Gagner aux prud’hommes ne signifie pas toujours être payé immédiatement. Après le jugement, il faut identifier ce qui est exécutoire, vérifier si un appel est formé, demander le règlement et, si nécessaire, engager une exécution forcée. Le conseil de prud’hommes lui-même n’est pas chargé de saisir les comptes de l’employeur : l’article R. 1454-27 précise qu’il ne connaît pas de l’exécution forcée de ses jugements.
La première erreur consiste à attendre plusieurs mois sans rien faire. La deuxième consiste à lancer immédiatement des saisies sans vérifier la notification, l’exécution provisoire et le montant exact. Une méthode progressive permet d’éviter les deux.
Sommaire
- Que vérifier dès réception du jugement ?
- Quelles sommes sont exécutoires provisoirement ?

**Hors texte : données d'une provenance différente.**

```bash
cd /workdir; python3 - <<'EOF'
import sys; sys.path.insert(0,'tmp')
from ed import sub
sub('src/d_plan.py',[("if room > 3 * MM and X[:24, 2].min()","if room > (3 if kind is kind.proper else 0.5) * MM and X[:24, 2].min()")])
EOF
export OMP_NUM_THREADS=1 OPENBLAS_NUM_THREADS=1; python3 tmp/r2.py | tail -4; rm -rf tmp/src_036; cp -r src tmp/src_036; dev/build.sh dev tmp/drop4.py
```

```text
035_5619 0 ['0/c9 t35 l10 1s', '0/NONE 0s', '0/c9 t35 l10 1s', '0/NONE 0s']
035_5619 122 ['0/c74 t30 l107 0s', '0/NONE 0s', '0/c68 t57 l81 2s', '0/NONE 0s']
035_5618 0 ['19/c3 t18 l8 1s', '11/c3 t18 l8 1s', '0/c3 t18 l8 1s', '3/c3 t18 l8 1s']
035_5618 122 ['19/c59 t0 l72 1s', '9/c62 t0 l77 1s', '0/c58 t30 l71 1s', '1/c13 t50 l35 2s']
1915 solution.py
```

- Que se passe-t-il si l’employeur fait appel ?
- Comment demander le paiement ?
- Quand saisir un commissaire de justice ?
- Que faire si les documents ne sont pas remis ?
- Et si l’entreprise est en difficulté ?
- Les intérêts continuent-ils à courir ?
- Questions des salariés
Que vérifier dès réception du jugement ?
Commencez par le dispositif. Faites la liste de chaque condamnation : préavis, indemnité de licenciement, dommages-intérêts, rappel de salaire, congés payés, frais de procédure, remise de documents. Notez aussi si le jugement ordonne l’exécution provisoire pour certains postes ou mentionne le salaire moyen.
Vérifiez ensuite la date de notification et la voie de recours. L’appel prud’homal est en principe enfermé dans un délai d’un mois lorsqu’il est ouvert. Mais le fait qu’un appel soit possible ne signifie pas que toutes les condamnations sont suspendues.
Voir jugement prud’hommes : notification et lecture.
Quelles sommes sont exécutoires à titre provisoire ?
L’article R. 1454-28 du Code du travail pose une règle particulière : sauf disposition contraire, les décisions prud’homales ne sont pas toutes exécutoires de droit à titre provisoire. Mais plusieurs catégories le sont notamment.
Le texte vise notamment :
- le jugement qui ordonne la remise d’un certificat de travail, de bulletins de paie ou d’une pièce que l’employeur doit délivrer ;
- le paiement de certaines rémunérations et indemnités mentionnées à l’article R. 1454-14, dans la limite maximale de neuf mois de salaire calculés sur la moyenne des trois derniers mois ;
- certaines décisions qui ne seraient susceptibles d’appel que du fait d’une demande reconventionnelle.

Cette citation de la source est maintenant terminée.